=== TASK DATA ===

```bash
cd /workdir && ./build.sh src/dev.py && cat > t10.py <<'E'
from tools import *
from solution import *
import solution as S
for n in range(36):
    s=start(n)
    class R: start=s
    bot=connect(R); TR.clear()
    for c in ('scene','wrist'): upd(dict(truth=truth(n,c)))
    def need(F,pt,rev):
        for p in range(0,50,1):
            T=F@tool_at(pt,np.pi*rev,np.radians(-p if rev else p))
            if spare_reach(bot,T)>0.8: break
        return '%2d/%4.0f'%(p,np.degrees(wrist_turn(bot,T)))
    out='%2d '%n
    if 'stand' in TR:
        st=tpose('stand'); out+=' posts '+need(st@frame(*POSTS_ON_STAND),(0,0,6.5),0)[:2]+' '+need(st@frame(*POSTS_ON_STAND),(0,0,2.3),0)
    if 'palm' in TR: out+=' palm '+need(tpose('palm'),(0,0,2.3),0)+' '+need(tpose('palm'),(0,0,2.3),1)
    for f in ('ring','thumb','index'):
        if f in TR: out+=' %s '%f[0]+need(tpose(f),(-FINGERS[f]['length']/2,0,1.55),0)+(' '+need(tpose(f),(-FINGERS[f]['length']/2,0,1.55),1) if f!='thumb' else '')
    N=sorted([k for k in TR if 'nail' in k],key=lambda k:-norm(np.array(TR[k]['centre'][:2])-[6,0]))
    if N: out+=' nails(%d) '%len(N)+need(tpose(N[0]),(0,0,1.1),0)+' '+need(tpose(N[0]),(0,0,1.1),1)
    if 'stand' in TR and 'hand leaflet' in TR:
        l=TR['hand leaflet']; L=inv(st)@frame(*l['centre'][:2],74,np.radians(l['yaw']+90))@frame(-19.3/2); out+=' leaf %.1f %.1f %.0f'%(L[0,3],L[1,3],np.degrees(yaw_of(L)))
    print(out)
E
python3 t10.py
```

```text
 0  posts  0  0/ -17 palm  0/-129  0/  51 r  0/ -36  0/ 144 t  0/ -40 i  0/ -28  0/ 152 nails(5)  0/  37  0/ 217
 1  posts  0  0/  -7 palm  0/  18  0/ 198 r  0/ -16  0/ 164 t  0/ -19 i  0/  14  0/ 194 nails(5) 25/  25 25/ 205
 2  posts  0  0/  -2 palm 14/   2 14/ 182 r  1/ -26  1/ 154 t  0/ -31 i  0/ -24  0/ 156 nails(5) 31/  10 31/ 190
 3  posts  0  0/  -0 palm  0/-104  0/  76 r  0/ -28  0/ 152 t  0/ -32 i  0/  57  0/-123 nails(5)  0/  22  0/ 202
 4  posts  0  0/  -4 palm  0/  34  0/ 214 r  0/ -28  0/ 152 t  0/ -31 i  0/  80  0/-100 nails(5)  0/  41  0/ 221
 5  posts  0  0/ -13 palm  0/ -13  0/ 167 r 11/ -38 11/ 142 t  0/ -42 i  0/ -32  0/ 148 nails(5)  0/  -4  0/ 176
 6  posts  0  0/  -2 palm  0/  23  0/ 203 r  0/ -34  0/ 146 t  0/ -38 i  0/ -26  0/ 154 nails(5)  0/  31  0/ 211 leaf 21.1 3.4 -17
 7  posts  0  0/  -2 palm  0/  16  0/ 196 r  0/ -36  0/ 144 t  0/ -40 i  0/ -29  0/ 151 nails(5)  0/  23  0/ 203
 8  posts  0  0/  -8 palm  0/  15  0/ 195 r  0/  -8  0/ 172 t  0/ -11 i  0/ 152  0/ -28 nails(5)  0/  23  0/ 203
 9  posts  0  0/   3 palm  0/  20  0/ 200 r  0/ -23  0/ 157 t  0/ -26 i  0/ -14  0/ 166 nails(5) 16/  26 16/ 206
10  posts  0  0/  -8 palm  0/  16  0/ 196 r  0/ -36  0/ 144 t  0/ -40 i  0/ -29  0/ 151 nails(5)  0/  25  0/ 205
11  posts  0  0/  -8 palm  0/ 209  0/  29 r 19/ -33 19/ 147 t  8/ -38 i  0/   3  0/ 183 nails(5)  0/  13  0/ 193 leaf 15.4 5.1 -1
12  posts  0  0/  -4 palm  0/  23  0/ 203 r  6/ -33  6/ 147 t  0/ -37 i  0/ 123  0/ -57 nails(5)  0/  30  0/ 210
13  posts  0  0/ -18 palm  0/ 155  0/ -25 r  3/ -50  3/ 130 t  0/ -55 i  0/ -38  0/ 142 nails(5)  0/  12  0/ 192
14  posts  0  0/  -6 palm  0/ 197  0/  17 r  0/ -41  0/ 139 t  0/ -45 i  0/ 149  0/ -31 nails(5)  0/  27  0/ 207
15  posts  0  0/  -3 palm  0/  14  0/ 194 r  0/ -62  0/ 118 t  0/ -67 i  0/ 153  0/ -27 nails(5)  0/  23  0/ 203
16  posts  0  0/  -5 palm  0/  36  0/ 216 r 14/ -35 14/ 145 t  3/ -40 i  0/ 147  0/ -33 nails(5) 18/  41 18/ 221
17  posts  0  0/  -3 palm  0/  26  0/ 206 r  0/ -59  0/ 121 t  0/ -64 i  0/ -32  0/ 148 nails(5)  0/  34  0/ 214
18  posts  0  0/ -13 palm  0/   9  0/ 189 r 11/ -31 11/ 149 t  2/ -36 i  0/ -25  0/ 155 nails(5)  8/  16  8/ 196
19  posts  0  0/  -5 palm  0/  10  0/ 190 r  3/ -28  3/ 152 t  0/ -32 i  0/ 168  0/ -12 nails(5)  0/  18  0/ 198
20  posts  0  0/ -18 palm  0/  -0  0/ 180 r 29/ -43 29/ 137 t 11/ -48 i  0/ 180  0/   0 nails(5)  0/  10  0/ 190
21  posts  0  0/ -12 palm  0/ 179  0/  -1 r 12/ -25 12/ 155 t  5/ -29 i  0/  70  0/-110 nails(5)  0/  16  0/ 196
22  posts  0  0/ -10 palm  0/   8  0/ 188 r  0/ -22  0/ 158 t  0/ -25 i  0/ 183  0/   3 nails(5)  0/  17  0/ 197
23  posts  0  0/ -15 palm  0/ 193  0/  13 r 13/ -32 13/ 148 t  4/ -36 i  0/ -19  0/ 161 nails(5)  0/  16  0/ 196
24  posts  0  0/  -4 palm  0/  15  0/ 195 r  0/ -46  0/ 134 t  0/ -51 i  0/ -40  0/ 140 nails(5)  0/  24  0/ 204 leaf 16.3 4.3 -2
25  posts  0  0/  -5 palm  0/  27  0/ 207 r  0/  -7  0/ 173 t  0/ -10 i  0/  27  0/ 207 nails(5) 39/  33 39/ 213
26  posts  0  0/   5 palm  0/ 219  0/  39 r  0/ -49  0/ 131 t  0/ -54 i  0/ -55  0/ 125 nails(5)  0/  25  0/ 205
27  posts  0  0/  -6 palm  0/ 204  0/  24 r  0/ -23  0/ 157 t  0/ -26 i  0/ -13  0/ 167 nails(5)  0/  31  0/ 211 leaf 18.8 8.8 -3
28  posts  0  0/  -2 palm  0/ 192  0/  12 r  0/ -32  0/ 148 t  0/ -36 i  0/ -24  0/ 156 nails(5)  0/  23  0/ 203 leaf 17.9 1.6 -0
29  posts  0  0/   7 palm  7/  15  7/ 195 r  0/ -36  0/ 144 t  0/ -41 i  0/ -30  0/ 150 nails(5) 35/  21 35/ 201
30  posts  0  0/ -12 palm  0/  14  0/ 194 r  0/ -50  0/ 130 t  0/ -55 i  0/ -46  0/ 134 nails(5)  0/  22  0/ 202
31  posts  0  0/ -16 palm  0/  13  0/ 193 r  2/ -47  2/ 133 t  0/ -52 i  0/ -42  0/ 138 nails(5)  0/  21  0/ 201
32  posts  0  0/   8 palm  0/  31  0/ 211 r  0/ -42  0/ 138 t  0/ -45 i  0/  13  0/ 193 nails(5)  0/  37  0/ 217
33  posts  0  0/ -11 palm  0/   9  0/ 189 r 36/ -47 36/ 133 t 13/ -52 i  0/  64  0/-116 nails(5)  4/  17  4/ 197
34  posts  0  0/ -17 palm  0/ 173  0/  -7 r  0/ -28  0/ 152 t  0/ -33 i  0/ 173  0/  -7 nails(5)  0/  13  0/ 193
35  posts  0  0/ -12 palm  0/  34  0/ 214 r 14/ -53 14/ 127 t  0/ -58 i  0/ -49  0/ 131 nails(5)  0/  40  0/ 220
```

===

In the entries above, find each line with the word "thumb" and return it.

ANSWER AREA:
    for f in ('ring','thumb','index'):
        if f in TR: out+=' %s '%f[0]+need(tpose(f),(-FINGERS[f]['length']/2,0,1.55),0)+(' '+need(tpose(f),(-FINGERS[f]['length']/2,0,1.55),1) if f!='thumb' else '')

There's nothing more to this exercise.